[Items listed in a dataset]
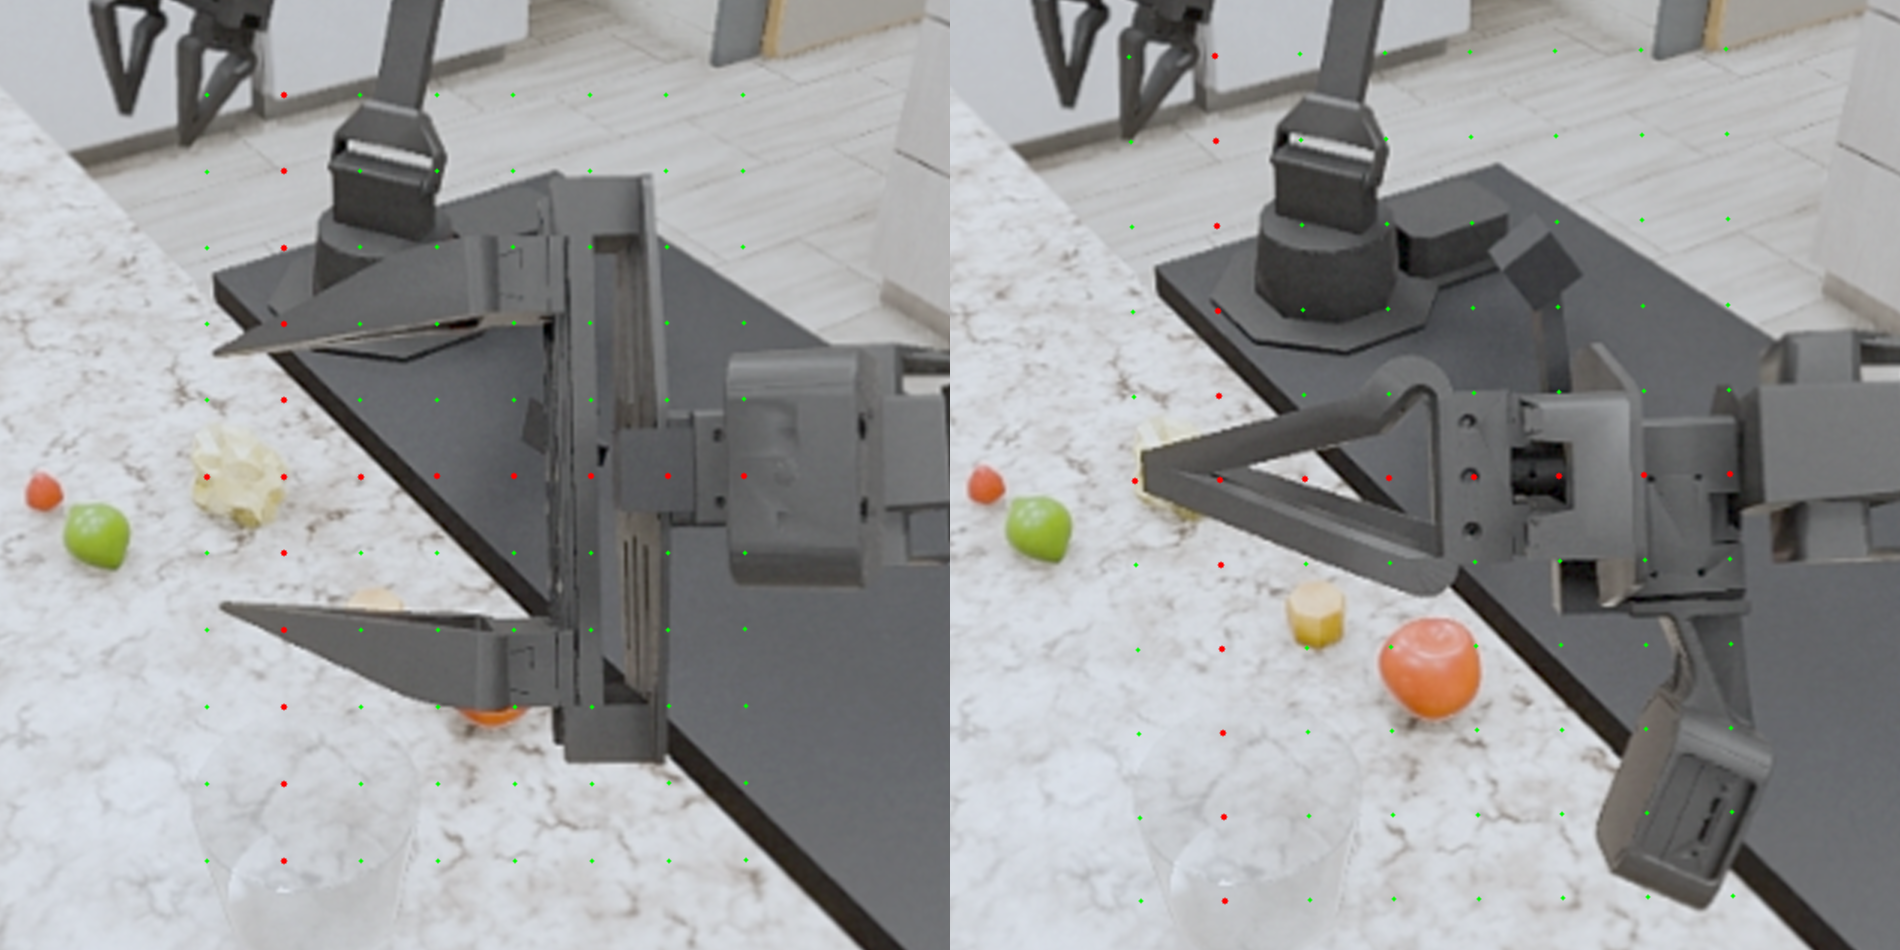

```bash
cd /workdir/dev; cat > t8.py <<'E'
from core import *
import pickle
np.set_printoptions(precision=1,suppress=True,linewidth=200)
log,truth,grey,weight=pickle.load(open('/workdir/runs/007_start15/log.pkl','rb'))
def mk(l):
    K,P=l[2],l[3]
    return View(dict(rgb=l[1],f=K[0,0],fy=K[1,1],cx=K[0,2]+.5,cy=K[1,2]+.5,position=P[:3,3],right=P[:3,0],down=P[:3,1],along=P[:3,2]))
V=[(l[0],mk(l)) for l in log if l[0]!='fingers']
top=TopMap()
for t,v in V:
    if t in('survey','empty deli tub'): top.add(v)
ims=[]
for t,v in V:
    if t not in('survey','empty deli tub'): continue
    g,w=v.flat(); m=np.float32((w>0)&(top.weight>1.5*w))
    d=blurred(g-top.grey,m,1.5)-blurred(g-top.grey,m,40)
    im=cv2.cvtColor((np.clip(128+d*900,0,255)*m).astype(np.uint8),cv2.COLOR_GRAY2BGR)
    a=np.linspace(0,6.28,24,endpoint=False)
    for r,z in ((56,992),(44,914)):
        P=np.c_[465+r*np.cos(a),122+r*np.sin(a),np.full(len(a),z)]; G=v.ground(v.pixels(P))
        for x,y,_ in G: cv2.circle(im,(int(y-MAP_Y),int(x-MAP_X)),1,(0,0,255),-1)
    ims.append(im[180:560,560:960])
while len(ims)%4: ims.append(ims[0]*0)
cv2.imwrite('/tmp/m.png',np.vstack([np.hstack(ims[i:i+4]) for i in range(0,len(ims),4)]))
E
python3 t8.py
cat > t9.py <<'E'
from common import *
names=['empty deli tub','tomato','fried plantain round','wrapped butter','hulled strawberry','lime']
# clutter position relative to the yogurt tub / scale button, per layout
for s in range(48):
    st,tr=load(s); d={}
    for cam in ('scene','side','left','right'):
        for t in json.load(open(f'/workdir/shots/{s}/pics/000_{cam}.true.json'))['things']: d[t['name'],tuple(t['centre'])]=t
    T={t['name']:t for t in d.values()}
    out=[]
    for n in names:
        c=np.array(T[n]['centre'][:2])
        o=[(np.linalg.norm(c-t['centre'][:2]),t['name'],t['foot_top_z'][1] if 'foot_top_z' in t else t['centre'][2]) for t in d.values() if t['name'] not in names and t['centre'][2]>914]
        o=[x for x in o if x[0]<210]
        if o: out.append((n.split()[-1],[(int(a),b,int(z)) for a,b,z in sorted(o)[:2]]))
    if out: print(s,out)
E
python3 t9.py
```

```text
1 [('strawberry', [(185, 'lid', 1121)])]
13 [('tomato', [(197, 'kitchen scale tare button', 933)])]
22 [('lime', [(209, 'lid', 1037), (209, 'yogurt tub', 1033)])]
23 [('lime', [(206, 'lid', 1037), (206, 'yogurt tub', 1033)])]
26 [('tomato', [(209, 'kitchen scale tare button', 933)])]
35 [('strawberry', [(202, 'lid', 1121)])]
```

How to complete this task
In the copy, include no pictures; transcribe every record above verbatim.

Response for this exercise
```bash
cd /workdir/dev; cat > t8.py <<'E'
from core import *
import pickle
np.set_printoptions(precision=1,suppress=True,linewidth=200)
log,truth,grey,weight=pickle.load(open('/workdir/runs/007_start15/log.pkl','rb'))
def mk(l):
    K,P=l[2],l[3]
    return View(dict(rgb=l[1],f=K[0,0],fy=K[1,1],cx=K[0,2]+.5,cy=K[1,2]+.5,position=P[:3,3],right=P[:3,0],down=P[:3,1],along=P[:3,2]))
V=[(l[0],mk(l)) for l in log if l[0]!='fingers']
top=TopMap()
for t,v in V:
    if t in('survey','empty deli tub'): top.add(v)
ims=[]
for t,v in V:
    if t not in('survey','empty deli tub'): continue
    g,w=v.flat(); m=np.float32((w>0)&(top.weight>1.5*w))
    d=blurred(g-top.grey,m,1.5)-blurred(g-top.grey,m,40)
    im=cv2.cvtColor((np.clip(128+d*900,0,255)*m).astype(np.uint8),cv2.COLOR_GRAY2BGR)
    a=np.linspace(0,6.28,24,endpoint=False)
    for r,z in ((56,992),(44,914)):
        P=np.c_[465+r*np.cos(a),122+r*np.sin(a),np.full(len(a),z)]; G=v.ground(v.pixels(P))
        for x,y,_ in G: cv2.circle(im,(int(y-MAP_Y),int(x-MAP_X)),1,(0,0,255),-1)
    ims.append(im[180:560,560:960])
while len(ims)%4: ims.append(ims[0]*0)
cv2.imwrite('/tmp/m.png',np.vstack([np.hstack(ims[i:i+4]) for i in range(0,len(ims),4)]))
E
python3 t8.py
cat > t9.py <<'E'
from common import *
names=['empty deli tub','tomato','fried plantain round','wrapped butter','hulled strawberry','lime']
# clutter position relative to the yogurt tub / scale button, per layout
for s in range(48):
    st,tr=load(s); d={}
    for cam in ('scene','side','left','right'):
        for t in json.load(open(f'/workdir/shots/{s}/pics/000_{cam}.true.json'))['things']: d[t['name'],tuple(t['centre'])]=t
    T={t['name']:t for t in d.values()}
    out=[]
    for n in names:
        c=np.array(T[n]['centre'][:2])
        o=[(np.linalg.norm(c-t['centre'][:2]),t['name'],t['foot_top_z'][1] if 'foot_top_z' in t else t['centre'][2]) for t in d.values() if t['name'] not in names and t['centre'][2]>914]
        o=[x for x in o if x[0]<210]
        if o: out.append((n.split()[-1],[(int(a),b,int(z)) for a,b,z in sorted(o)[:2]]))
    if out: print(s,out)
E
python3 t9.py
```

```text
1 [('strawberry', [(185, 'lid', 1121)])]
13 [('tomato', [(197, 'kitchen scale tare button', 933)])]
22 [('lime', [(209, 'lid', 1037), (209, 'yogurt tub', 1033)])]
23 [('lime', [(206, 'lid', 1037), (206, 'yogurt tub', 1033)])]
26 [('tomato', [(209, 'kitchen scale tare button', 933)])]
35 [('strawberry', [(202, 'lid', 1121)])]
```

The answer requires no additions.